The Fed Gets a Bubble Cop

Federal Reserve Governor Jeremy Stein focused on overheated parts of the market in a recent speech. Brian Snyder/ReutersJeremy Stein, a Federal Reserve governor, focused on overheated parts of the market in a recent speech.

Watch out, Wall Street. The Federal Reserve, a primary banking regulator, is trying harder to spot speculative excesses.

In a speech on Thursday, Jeremy C. Stein, who joined the Fed’s board of governors last year, focused on parts of the financial markets that show signs of overheating. He went into considerable detail, citing metrics that appear designed to spot bubbles. Specifically, Mr. Stein raised a red flag about junk bonds and mortgage-backed securities, and how investors are financing their purchases of such assets.

Wall Street has often been a facilitator of bubbles, and in their formation, financiers find plenty of seemingly sound justifications for strongly rising asset prices.

Related Links

Of course, the Fed is against rampant speculation weakening the banks and distorting the wider economy. But central bank officials say they do not want to take tough action like raising interest rates to stamp out speculation in specific asset classes, because such a response may unnecessarily cool large sectors of the real economy that are not frothy.

Testifying before the Financial Crisis Inquiry Commission in 2010, the Fed chairman, Ben S. Bernanke, explained why, in the middle of the last decade, the central bank did not raise interest rates to stifle what appeared to be an overheating housing market.

“Monetary policy is a blunt tool,” he said. “Raising the general level of interest rates to manage a single asset price would undoubtedly have had large side effects on other assets and sectors of the economy.”

But that stance carries a big risk. What if the Fed fails to spot when localized speculation has tipped into something much more dangerous?

Mr. Stein’s speech shows that the Fed wants to get better at making that distinction.

First, he says, after many months of extremely low interest rates, there are signs of frothiness. He sees it especially in junk bonds and securities backed with mortgages.

Mr. Stein takes things a step further, though. He addresses those parts of the market infrastructure that could magnify the pain caused by a potential sell-off in such bonds. In particular, he focused on the link between short-term borrowing and bond purchases. Financial firms take out short-term loans and use that money to buy longer-term, higher-yielding assets.

But in jittery times, short-term loans stop becoming available. Investors then have to sell the longer-term assets financed with the short-term debt. On a broad scale, this can cause vicious declines in longer-term assets, and paralysis across the system if the selling turns into a panic. The Fed, therefore, has to make sure that investors are not using too much of this short-term debt.

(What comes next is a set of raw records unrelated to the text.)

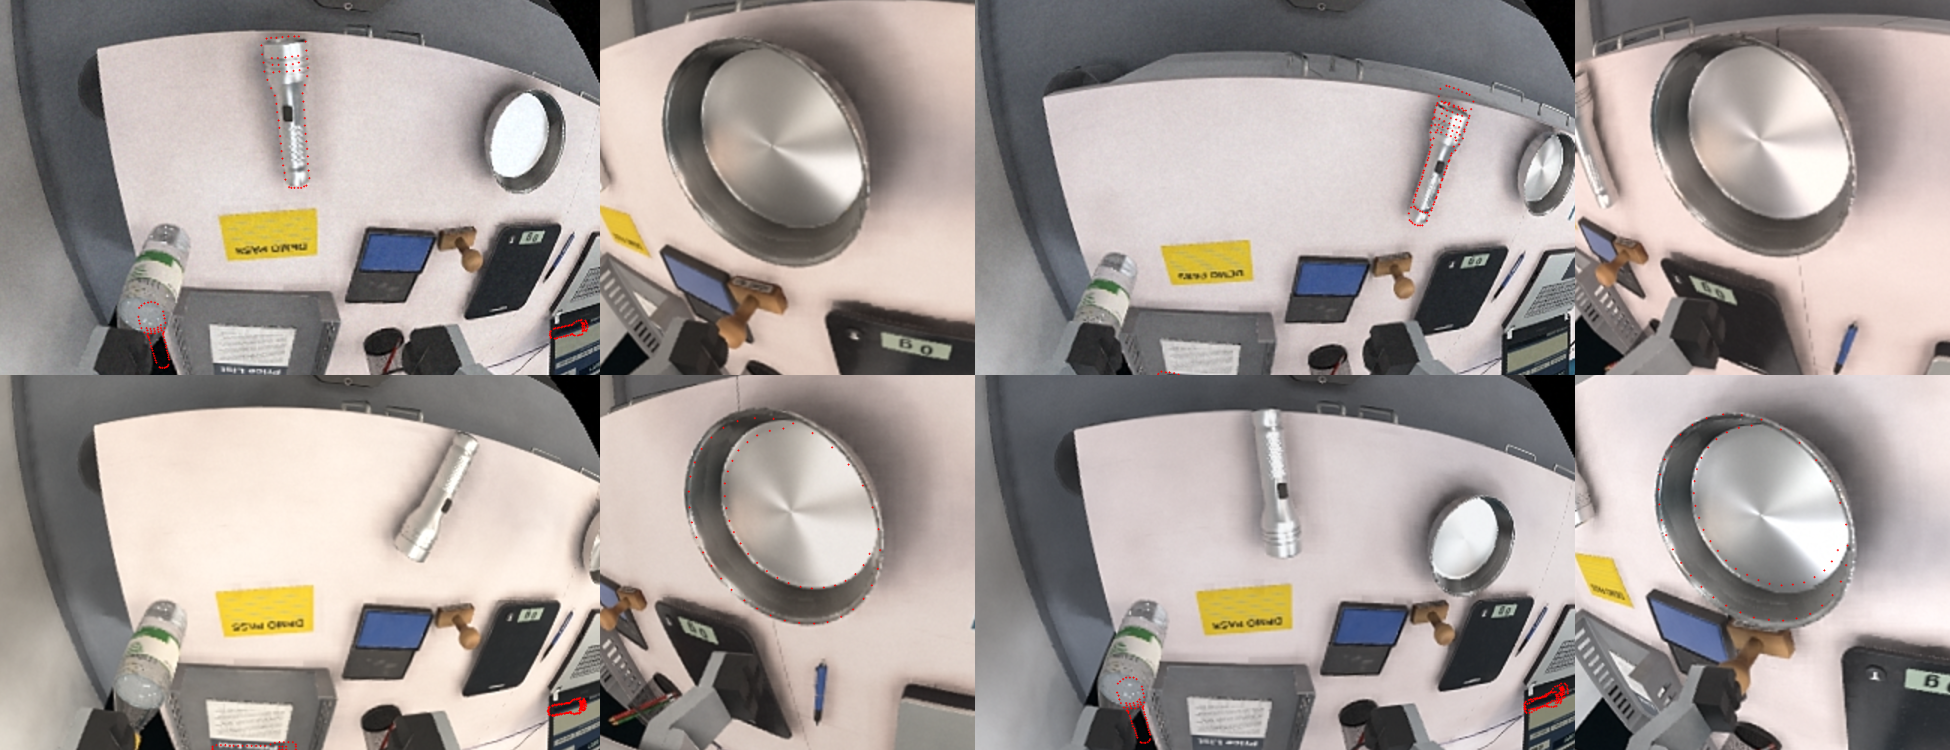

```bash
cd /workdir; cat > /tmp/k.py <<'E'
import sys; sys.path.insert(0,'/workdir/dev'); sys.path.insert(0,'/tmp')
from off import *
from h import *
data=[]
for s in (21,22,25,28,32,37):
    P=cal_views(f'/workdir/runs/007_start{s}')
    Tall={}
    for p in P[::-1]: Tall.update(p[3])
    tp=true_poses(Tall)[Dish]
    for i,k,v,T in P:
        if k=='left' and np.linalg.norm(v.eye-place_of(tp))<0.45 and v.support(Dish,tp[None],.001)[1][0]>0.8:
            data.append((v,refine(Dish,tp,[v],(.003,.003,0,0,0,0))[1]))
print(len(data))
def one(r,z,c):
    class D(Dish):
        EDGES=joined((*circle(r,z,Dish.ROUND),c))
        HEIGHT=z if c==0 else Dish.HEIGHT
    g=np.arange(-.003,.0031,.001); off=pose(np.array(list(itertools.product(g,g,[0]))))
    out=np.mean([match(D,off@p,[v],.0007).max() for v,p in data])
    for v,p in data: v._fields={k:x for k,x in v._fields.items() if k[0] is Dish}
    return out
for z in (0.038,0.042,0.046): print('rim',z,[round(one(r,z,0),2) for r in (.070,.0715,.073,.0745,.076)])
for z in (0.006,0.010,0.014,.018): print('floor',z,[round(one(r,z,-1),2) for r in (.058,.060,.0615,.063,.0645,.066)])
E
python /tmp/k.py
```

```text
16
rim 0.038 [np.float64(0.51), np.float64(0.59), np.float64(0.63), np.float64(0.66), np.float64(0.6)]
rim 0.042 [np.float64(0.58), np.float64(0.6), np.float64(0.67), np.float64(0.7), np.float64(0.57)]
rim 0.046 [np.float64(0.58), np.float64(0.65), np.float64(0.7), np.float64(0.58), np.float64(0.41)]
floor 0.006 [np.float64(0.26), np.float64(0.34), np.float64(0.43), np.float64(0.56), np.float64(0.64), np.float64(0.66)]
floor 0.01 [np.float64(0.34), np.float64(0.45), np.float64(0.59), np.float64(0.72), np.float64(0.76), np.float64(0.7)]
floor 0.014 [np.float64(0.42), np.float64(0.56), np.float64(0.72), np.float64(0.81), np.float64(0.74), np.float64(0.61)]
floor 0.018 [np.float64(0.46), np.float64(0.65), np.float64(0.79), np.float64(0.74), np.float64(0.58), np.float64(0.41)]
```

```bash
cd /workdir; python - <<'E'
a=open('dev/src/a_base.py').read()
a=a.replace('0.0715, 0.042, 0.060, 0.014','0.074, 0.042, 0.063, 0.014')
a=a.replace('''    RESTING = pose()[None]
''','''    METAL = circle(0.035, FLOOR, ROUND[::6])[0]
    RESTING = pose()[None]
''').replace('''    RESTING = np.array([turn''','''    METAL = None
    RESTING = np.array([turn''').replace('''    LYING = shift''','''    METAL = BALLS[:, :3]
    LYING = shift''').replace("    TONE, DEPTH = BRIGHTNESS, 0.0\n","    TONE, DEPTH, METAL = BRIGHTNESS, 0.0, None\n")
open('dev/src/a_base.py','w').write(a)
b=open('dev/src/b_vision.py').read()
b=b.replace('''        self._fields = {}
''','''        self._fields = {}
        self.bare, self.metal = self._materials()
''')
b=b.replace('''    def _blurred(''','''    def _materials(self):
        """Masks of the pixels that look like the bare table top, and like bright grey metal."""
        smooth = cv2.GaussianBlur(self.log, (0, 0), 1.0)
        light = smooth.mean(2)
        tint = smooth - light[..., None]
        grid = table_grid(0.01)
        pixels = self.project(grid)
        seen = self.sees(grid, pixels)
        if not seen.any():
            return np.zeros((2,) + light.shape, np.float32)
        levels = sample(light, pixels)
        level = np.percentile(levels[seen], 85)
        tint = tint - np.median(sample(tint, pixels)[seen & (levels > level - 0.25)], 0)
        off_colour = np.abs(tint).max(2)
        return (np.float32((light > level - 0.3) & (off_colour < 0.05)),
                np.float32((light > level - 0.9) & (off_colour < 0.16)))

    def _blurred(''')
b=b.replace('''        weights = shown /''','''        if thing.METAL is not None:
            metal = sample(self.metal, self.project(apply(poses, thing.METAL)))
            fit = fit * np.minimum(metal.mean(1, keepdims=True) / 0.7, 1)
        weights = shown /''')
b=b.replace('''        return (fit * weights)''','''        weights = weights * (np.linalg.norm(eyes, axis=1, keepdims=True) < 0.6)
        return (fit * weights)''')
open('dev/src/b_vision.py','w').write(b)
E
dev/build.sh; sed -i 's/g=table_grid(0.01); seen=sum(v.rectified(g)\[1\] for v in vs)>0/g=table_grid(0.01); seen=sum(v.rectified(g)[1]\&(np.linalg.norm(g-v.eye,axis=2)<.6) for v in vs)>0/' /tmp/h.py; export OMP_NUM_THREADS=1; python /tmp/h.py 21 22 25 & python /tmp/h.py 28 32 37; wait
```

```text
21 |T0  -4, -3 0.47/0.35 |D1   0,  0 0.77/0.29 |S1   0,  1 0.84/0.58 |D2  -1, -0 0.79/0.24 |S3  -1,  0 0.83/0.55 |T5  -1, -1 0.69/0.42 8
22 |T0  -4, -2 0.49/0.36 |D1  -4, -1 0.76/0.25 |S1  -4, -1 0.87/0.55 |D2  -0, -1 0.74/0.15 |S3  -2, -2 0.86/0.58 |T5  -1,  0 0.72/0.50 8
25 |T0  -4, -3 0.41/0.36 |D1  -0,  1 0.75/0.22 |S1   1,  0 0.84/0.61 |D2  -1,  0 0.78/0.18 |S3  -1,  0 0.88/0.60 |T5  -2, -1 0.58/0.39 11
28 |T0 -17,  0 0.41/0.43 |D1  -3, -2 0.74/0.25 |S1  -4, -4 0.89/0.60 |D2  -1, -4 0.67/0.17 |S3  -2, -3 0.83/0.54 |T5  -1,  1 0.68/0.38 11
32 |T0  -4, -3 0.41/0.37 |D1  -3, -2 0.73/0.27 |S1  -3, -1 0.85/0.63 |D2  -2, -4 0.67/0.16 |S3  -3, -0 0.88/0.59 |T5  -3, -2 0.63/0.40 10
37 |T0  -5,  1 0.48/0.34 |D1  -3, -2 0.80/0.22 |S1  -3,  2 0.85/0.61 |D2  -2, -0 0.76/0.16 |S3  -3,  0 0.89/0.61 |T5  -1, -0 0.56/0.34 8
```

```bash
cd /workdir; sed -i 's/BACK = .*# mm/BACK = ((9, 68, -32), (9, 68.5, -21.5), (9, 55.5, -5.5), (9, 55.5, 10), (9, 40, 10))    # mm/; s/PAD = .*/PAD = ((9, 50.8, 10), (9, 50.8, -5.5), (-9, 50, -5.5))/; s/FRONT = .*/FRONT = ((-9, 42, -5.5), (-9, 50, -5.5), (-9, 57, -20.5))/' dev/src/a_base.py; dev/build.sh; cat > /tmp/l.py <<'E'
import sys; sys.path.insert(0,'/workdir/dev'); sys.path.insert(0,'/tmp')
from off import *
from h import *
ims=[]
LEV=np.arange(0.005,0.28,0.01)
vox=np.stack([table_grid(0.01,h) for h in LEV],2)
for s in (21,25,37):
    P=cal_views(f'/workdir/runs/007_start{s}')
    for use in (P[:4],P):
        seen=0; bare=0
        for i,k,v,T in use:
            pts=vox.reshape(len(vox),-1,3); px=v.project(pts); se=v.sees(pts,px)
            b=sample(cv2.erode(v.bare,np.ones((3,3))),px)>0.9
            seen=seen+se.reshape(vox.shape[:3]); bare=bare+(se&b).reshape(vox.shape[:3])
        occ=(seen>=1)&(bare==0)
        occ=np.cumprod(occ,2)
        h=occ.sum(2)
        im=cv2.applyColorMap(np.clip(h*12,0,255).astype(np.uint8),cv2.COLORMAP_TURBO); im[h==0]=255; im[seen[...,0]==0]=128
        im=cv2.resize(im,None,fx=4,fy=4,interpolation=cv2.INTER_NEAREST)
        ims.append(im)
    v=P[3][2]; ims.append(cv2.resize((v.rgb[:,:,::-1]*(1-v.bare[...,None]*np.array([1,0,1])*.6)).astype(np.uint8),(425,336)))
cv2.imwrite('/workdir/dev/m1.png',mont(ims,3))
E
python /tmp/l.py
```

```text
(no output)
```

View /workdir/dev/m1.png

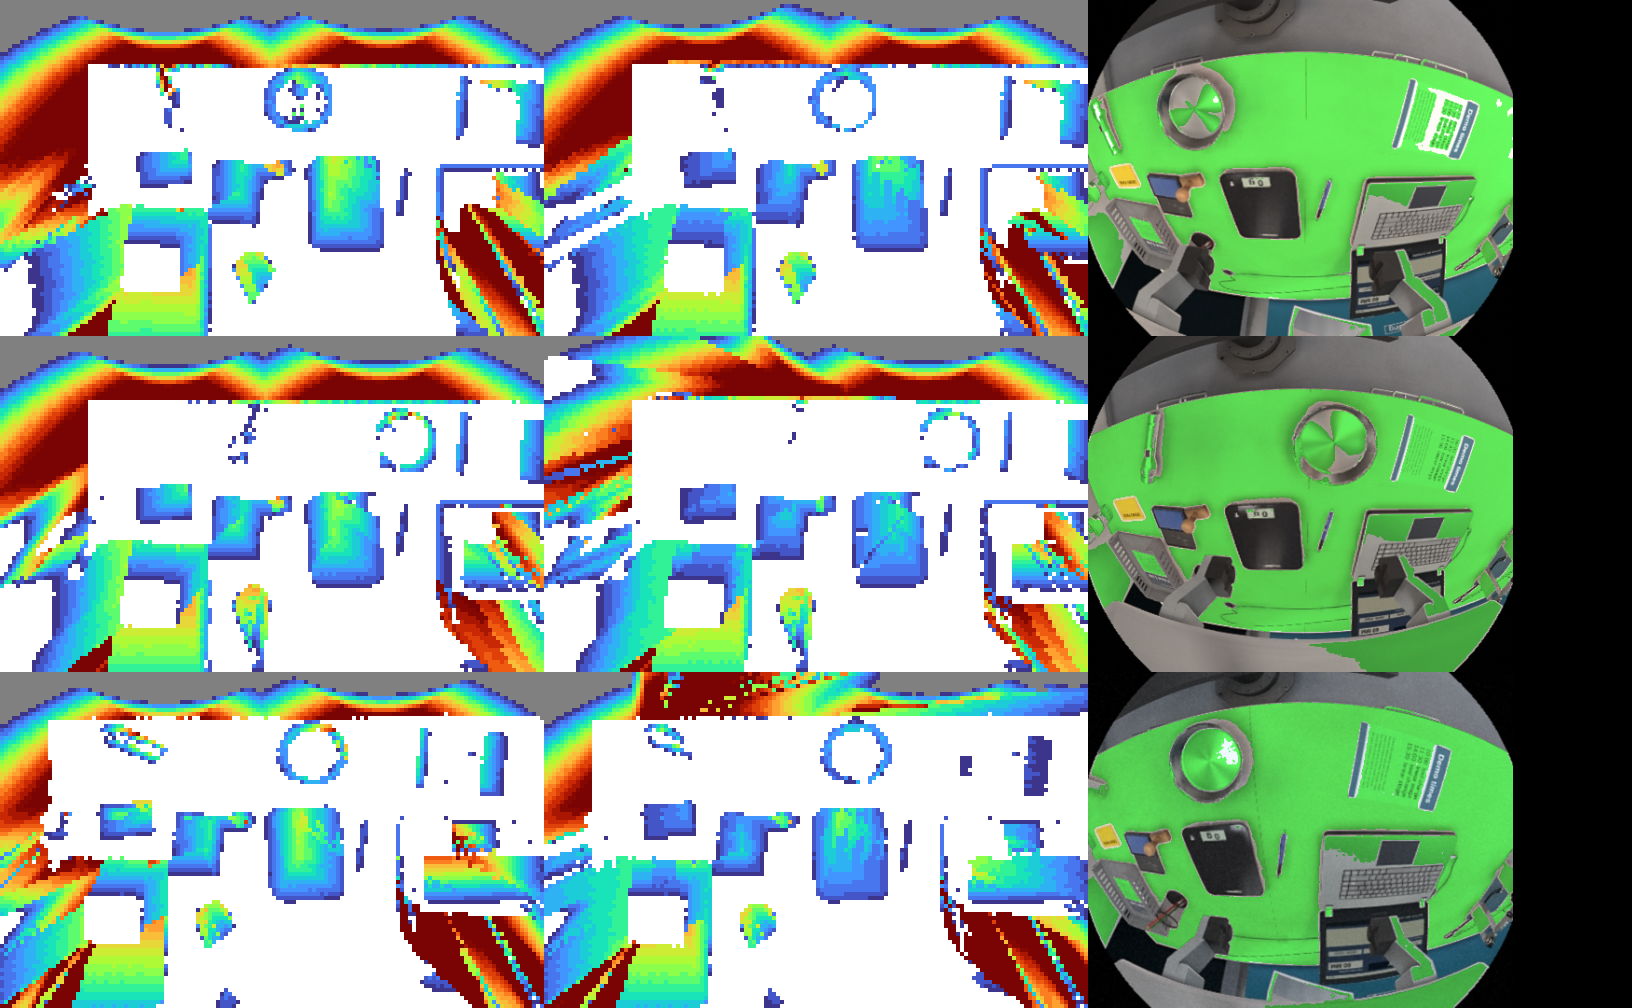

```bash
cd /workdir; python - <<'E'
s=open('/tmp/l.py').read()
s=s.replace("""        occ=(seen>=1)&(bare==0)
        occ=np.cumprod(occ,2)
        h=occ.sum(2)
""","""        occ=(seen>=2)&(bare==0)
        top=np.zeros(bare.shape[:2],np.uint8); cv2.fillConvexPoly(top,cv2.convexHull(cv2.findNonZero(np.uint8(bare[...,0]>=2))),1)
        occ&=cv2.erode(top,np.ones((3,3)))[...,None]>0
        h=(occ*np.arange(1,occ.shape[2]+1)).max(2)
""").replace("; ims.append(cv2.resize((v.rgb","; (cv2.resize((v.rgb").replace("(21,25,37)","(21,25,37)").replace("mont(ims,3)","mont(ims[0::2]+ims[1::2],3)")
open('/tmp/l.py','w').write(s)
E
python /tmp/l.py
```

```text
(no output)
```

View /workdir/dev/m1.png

Mr. Stein notes with approval that Wall Street firms are using less short-term borrowing to finance their vast inventories of bonds. But he also recognizes that disorderly selling of bonds could come from another source, like exchange-traded funds.

“If investors in these vehicles seek to withdraw at the first sign of trouble, then this demandable equity will have the same fire-sale-generating properties as short-term debt,” he said.

Mr. Stein singles out a sector that has recently grown a lot – the investment funds that buy government-backed mortgages. They use repo loans to finance their investments. As of the fall, these real-estate investment trusts, or REITs, had nearly $400 billion of assets, up from around $150 billion at the end of 2010, Mr. Stein said. If repo costs go up and the mortgage bonds fall in price, the funds could suffer.

Industry analysts who cover such trusts are not worried, however. Even after their growth, the trusts represent only a small portion of the overall market for mortgage-backed bonds, says Bill Carcache, analyst at Nomura. He also said the trusts do not use an excessive amount of borrowed money. “Leverage levels are very comfortable,” he said.

Mr. Stein then turned his gaze on commercial banks’ mortgage-bond holdings. The longer a bond’s maturity, or the amount of time investors have to wait to be fully paid off, the more sensitive it is to movements in interest rates. The Fed governor notes that the maturity of banks’ mortgage bonds is near historical highs. “The added interest-rate exposure may itself be a meaningful source of risk for the banking sector and should be monitored carefully,” he said, “especially since existing capital regulation does not explicitly address interest-rate risk.”

But for all the forensics, Mr. Stein did not say whether there was frothiness in United States Treasury securities. With its enormous bond buying programs, designed to whip up economic growth, the Fed has driven up the price of government bonds.

Critics say this is creating a bubble in Treasury securities, which has to be serious because they make up such a large asset class. Skeptics add that all the big central banks are buying large amounts of government debt, encouraging unstable levels of government borrowing. This could harm the wider economy in the same way excessive mortgage debt did, they say.

One critic is Kevin Duffy, a portfolio manager at Bearing Asset Management, a hedge fund. In response to Mr. Stein’s speech, he asked, “Where is the mention of debt buildups at the government level that the central banks are enabling?”

Correction: February 8, 2013
An earlier version of this article misstated the effect of the Federal Reserve's programs on bond prices. The moves have driven the price of government bonds up, not down. (It is the yields on the government bonds that have been driven down by the Fed's actions).